We have fabricated an MU with a success probability above 80% for factorization. The MU is robust for factorization because we can tune the conditions via the offset current. The functionality is easily expandable by adding extra MUs. We believe that these results contribute to conventional computing as well as quantum computing because our approach provides an alternative method for solving prime factorization.

Methods

Superconducting flux qubit

The qubits used in this experiment are superconducting compound Josephson junction rf-SQUID flux qubits, which is a similar configuration to that described by Harris et al.^17,18. We fabricate a QA circuit using a process that creates four Nb layers and a Josephson junction with a critical current density of 1 μA/μm². Though single Josephson junction with size of 0.3 μm² is fabricated, size controllability has not been established. In order to create a stable structure for the qubit, we adopted the Josephson junction with size of 6.25 μm² for the superconducting quantum circuit. In MU2, heat treatment at 220 °C is applied after the fabrication to reduce I_c of the Josephson junction. Because the qubit is composed of two superconducting loops, consisting of a large loop and an inserted small loop with the Josephson junctions, there are two flux degrees of freedom, which are controlled by eternal flux biases Φ₂ and Φ₁. The rf-SQUID has two bistable states with persistent current flowing clockwise or counterclockwise through the large loop when Φ₁ of Φ₀/2 (Φ₀ is the flux quantum) is applied. These two states correspond to logical 1 and 0 states in the qubit.

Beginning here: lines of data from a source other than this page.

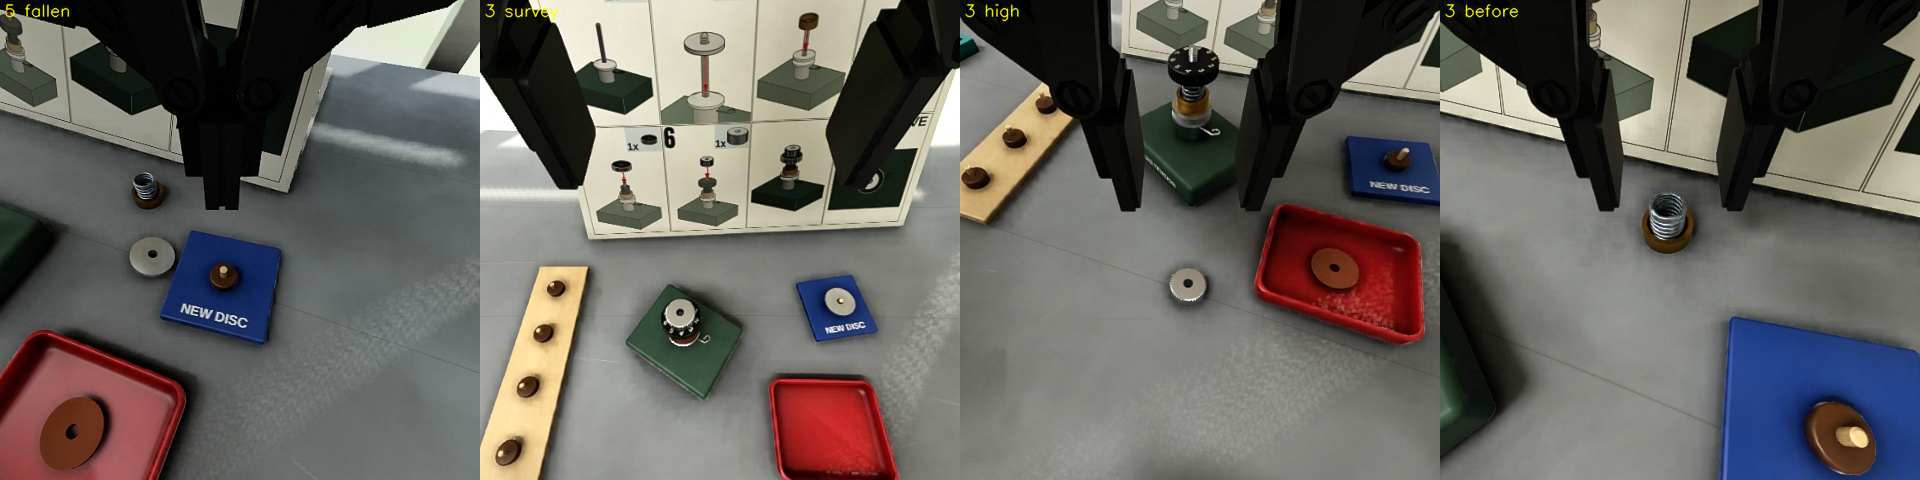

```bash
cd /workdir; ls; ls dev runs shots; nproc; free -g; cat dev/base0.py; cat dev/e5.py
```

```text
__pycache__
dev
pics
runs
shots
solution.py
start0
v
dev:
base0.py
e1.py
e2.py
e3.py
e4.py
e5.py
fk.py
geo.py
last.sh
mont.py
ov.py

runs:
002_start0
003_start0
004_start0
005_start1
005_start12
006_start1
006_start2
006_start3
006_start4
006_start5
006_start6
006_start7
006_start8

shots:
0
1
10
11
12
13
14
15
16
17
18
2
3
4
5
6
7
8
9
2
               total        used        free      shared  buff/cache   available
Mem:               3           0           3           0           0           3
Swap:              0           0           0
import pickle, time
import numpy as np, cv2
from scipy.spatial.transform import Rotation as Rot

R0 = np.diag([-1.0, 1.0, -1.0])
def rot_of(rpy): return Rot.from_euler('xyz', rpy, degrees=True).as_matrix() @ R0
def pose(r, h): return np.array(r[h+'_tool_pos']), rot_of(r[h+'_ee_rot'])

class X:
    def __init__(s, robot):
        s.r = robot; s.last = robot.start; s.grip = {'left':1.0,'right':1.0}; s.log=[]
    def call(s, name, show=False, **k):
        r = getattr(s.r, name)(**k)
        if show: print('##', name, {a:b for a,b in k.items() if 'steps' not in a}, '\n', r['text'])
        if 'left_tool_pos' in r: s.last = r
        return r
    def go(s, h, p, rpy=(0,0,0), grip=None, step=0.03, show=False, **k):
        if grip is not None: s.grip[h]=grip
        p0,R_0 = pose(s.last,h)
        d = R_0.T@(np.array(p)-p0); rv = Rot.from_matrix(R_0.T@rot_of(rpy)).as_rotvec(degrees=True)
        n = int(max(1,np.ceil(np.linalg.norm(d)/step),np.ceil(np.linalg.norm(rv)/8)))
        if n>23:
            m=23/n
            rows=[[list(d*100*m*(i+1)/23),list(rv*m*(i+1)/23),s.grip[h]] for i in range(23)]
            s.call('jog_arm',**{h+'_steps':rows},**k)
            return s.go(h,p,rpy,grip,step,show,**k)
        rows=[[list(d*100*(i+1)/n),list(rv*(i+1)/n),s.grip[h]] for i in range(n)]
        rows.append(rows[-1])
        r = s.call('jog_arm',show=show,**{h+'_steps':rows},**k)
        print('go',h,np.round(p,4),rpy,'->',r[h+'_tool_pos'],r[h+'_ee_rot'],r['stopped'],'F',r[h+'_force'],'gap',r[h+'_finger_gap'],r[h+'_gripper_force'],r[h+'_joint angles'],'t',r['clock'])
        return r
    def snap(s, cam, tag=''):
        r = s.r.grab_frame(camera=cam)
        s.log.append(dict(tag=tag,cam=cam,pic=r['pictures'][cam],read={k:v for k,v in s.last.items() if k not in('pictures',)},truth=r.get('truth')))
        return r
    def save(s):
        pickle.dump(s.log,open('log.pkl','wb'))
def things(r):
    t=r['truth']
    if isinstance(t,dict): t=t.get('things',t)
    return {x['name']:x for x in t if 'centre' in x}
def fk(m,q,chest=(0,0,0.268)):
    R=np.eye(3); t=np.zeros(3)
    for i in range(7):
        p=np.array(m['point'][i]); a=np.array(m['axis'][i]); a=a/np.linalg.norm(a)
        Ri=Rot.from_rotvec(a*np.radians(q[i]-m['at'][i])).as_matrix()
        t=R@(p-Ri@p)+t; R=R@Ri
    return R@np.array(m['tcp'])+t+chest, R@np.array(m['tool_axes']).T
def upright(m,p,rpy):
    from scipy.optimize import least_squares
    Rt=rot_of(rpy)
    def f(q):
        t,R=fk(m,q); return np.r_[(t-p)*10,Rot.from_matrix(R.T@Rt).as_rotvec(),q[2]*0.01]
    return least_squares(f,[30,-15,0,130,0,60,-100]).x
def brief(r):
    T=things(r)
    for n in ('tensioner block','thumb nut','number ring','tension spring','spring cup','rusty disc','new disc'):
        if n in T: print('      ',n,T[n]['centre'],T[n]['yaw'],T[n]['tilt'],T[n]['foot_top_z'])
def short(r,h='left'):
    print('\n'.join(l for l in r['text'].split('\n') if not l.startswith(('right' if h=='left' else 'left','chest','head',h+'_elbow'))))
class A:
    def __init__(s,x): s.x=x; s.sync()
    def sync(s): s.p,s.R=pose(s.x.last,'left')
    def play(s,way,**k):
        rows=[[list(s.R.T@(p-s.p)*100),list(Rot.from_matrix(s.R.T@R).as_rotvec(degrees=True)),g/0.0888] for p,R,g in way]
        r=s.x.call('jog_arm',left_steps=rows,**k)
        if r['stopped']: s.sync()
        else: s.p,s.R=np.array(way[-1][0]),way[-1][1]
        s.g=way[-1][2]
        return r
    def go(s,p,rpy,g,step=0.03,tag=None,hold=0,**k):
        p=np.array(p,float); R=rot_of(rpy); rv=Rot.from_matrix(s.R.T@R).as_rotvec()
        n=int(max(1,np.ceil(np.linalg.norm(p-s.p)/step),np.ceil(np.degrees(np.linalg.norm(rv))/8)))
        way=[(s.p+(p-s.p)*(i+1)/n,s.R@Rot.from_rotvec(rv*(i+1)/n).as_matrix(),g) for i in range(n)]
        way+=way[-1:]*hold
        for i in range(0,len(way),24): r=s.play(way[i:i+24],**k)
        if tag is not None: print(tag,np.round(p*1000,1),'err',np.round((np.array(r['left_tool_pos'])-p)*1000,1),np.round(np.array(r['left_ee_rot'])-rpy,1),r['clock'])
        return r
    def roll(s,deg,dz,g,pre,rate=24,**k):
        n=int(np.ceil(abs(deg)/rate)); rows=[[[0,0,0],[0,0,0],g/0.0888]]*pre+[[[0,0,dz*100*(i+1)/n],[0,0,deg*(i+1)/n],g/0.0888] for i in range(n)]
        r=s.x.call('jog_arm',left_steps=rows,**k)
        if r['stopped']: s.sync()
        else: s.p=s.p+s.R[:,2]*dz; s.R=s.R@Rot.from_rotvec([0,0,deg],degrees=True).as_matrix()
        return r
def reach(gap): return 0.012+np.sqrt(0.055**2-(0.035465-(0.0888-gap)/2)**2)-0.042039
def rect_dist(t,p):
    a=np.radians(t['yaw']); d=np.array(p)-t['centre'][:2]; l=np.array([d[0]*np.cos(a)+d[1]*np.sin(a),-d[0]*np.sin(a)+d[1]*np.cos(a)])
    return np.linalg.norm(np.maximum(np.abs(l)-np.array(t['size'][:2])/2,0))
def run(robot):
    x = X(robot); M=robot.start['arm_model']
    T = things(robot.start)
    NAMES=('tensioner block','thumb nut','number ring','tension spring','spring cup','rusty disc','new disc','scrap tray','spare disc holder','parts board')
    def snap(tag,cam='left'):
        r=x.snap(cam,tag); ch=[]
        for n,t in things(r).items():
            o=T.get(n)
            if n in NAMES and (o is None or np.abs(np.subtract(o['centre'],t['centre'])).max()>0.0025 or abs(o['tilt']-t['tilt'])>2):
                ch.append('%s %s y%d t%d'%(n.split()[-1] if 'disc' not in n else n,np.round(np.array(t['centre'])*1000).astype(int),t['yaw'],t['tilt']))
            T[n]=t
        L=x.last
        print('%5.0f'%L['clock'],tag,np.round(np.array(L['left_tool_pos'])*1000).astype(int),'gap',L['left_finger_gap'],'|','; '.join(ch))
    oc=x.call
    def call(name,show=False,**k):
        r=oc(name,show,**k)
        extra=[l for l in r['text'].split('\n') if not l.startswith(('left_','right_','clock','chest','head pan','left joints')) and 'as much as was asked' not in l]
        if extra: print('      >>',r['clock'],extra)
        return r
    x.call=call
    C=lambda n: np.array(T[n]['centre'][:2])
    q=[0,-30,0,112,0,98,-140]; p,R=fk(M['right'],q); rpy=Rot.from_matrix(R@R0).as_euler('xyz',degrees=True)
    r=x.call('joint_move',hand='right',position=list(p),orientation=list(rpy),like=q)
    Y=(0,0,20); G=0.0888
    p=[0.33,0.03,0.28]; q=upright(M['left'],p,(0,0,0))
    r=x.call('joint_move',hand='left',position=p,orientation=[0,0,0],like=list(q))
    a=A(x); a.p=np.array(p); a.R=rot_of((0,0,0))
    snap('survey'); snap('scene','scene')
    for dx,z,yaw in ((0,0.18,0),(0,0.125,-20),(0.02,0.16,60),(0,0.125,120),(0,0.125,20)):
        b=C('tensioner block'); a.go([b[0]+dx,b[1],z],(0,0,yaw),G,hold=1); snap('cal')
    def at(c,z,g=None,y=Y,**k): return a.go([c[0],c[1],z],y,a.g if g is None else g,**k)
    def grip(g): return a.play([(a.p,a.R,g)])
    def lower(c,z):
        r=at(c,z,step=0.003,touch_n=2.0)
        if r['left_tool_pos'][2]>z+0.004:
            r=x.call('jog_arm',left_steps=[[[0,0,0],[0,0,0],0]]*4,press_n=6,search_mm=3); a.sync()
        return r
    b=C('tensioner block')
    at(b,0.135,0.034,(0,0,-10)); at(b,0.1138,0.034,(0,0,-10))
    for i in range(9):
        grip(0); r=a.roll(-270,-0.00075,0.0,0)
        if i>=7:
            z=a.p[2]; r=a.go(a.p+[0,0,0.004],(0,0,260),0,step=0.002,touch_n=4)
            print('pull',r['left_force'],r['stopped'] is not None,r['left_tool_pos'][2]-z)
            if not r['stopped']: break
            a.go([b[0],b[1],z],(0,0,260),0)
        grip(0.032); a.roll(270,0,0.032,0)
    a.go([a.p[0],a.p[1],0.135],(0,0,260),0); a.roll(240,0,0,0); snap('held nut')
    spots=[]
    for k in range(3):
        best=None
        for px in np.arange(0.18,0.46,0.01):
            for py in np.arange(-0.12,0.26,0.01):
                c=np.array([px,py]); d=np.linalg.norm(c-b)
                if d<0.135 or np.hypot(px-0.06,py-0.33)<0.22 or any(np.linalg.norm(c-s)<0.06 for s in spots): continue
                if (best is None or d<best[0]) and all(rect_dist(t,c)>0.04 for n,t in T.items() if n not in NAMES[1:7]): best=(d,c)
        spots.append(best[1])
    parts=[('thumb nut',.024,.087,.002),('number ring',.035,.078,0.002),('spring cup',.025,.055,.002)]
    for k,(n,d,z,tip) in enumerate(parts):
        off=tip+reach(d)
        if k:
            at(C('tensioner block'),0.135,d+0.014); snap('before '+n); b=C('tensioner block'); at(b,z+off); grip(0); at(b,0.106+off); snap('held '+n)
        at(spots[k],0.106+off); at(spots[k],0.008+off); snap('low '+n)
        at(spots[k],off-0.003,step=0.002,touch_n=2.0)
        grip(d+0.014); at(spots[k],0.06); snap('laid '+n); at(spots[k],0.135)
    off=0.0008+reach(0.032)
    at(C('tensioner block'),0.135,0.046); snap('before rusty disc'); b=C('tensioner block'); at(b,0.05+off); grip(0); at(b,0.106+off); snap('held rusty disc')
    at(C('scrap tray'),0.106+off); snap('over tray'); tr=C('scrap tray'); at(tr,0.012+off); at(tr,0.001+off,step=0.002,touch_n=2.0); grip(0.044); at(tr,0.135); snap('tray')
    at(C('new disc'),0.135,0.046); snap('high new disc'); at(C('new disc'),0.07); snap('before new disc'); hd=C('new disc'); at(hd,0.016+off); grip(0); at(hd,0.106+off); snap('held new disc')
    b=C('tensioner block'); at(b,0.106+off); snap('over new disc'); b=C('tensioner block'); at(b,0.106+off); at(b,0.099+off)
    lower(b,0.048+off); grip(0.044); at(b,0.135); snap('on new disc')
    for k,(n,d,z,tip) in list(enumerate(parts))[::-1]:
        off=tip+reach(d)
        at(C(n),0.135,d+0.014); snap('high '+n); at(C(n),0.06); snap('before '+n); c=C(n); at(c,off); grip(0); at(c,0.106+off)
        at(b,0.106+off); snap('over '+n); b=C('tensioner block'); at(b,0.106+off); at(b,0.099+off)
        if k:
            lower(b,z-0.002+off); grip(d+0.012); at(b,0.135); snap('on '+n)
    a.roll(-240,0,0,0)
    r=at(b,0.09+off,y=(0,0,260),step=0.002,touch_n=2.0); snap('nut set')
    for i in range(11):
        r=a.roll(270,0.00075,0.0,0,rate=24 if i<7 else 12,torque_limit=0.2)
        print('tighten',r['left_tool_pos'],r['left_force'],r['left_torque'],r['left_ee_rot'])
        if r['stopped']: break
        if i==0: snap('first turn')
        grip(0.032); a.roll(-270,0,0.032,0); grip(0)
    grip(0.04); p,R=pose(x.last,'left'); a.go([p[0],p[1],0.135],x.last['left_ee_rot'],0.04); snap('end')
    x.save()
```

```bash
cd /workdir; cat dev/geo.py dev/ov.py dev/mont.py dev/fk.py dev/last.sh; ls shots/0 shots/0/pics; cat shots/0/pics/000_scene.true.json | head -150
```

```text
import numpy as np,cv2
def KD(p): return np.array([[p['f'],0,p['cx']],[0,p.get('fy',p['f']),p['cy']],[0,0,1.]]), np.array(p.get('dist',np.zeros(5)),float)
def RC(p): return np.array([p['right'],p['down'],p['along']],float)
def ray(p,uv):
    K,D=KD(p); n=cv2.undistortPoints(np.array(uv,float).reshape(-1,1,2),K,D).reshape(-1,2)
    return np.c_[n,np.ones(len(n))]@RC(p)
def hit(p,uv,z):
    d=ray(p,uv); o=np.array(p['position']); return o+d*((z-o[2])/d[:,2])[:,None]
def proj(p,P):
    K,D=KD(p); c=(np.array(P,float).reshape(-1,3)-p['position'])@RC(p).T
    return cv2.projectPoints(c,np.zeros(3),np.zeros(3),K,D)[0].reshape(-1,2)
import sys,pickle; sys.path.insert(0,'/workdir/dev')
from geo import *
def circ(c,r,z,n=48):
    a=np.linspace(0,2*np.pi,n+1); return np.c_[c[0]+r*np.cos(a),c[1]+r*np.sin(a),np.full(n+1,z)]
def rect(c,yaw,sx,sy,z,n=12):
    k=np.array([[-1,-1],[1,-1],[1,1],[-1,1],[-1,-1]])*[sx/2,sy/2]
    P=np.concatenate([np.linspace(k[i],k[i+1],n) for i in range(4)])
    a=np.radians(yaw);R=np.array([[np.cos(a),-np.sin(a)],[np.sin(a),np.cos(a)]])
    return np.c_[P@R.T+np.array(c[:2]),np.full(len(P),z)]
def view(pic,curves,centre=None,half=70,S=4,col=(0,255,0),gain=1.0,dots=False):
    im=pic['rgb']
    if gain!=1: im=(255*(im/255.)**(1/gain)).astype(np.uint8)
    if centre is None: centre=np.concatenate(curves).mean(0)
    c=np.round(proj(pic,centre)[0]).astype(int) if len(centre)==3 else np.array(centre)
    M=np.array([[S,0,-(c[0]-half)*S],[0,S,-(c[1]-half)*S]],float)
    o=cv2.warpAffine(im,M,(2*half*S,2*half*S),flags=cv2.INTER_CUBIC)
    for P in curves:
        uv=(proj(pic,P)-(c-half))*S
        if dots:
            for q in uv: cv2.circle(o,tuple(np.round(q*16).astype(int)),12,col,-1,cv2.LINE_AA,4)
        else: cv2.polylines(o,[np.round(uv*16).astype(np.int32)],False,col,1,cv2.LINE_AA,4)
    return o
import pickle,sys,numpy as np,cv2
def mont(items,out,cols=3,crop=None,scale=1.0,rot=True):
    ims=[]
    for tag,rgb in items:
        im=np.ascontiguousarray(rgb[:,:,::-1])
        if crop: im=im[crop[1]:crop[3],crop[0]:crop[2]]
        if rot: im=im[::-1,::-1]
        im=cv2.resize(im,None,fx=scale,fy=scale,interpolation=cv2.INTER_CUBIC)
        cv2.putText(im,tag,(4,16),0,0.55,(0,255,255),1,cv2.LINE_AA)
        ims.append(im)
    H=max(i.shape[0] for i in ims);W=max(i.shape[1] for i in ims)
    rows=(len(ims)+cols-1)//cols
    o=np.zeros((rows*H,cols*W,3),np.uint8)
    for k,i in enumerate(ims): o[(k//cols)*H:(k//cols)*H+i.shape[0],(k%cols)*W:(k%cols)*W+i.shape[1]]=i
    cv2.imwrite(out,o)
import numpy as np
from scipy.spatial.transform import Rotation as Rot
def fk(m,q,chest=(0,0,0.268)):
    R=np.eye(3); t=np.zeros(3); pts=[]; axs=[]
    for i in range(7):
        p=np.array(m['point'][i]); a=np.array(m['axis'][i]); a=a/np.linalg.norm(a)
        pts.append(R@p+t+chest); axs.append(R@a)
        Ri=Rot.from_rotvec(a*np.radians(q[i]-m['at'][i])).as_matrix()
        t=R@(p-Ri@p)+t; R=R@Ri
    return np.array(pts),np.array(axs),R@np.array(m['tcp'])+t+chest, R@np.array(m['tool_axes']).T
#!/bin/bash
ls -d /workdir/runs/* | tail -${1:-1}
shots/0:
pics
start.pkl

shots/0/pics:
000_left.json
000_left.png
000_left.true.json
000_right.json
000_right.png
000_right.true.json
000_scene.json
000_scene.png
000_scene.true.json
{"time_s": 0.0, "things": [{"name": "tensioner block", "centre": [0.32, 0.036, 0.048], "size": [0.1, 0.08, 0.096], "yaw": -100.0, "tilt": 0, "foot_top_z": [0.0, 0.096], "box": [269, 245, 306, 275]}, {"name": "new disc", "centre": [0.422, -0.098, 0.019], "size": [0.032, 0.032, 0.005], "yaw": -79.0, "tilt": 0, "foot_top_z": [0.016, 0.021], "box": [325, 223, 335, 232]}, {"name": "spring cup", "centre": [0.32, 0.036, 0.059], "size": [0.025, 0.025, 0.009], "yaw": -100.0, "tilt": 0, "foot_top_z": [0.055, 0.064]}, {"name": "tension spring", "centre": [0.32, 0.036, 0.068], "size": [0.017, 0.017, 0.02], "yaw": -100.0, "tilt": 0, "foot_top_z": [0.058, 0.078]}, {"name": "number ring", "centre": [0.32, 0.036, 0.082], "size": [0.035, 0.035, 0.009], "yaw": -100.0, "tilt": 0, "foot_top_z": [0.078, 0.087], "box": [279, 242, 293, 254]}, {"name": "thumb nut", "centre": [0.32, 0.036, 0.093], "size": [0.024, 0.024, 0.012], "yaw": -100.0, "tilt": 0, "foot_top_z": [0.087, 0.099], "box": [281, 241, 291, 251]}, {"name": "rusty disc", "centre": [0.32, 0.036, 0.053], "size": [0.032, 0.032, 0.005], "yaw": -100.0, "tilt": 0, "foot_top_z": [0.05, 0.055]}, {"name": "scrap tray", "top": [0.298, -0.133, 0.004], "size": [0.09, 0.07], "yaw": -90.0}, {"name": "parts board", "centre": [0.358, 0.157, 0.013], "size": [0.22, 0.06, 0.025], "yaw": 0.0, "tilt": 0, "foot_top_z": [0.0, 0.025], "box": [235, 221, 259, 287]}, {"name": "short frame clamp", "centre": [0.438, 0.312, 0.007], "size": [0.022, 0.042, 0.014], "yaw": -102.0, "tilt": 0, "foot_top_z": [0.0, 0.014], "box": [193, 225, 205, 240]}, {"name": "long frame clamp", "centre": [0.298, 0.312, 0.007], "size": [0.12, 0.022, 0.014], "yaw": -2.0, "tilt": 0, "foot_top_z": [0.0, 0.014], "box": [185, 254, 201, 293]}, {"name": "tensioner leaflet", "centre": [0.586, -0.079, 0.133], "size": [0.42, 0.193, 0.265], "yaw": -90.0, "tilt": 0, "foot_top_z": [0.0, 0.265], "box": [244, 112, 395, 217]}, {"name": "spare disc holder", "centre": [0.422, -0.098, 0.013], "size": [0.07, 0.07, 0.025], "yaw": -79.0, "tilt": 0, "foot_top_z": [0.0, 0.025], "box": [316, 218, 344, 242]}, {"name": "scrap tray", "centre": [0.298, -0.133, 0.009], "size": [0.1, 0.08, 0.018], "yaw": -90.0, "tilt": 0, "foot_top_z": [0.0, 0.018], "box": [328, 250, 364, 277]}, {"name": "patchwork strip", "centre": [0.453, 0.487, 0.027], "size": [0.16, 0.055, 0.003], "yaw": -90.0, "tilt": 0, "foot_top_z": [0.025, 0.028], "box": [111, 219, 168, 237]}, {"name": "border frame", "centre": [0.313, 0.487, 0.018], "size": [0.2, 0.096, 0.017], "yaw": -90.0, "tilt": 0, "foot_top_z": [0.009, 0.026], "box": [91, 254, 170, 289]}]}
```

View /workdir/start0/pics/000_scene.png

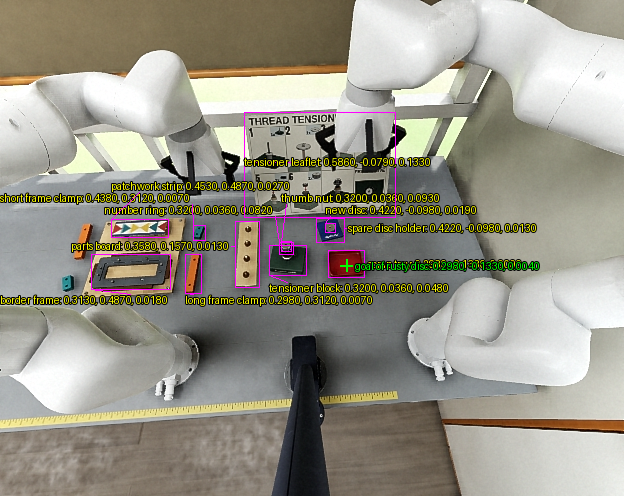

Measurement details are described in “Experimental configuration” of the “Supplementary Methods”.

Design of the MU

Inductances (L) and mutual inductances (M) are extracted from the layout of the superconducting quantum circuit using InductEX³⁶. In the qubit, a bistable energy state can be achieved by coordinating the value of a dimensionless factor, β_L = 2πLI_c/Φ₀. MU is composed of six superconducting flux qubits, which have all-to-all connectivity. The two types of MU consist of the same superconducting circuits (L = 287.2 ± 8.0 pH) with different I_c, depending on whether they are thermally annealed at 220 °C.

JSIM analysis

The MU circuit model is constructed and analyzed by a JSIM³⁵. L and M parameters extracted from the MU layout are used in the circuit model. Owing to the time constraint, T_a settled in 1 μs. The noise current, which reproduces the probability of the qubit state transition in the 10 mK experiment at T_a = 100 μs, is used. Each multiplication and factorization performed by individual α is performed with 100 iterations.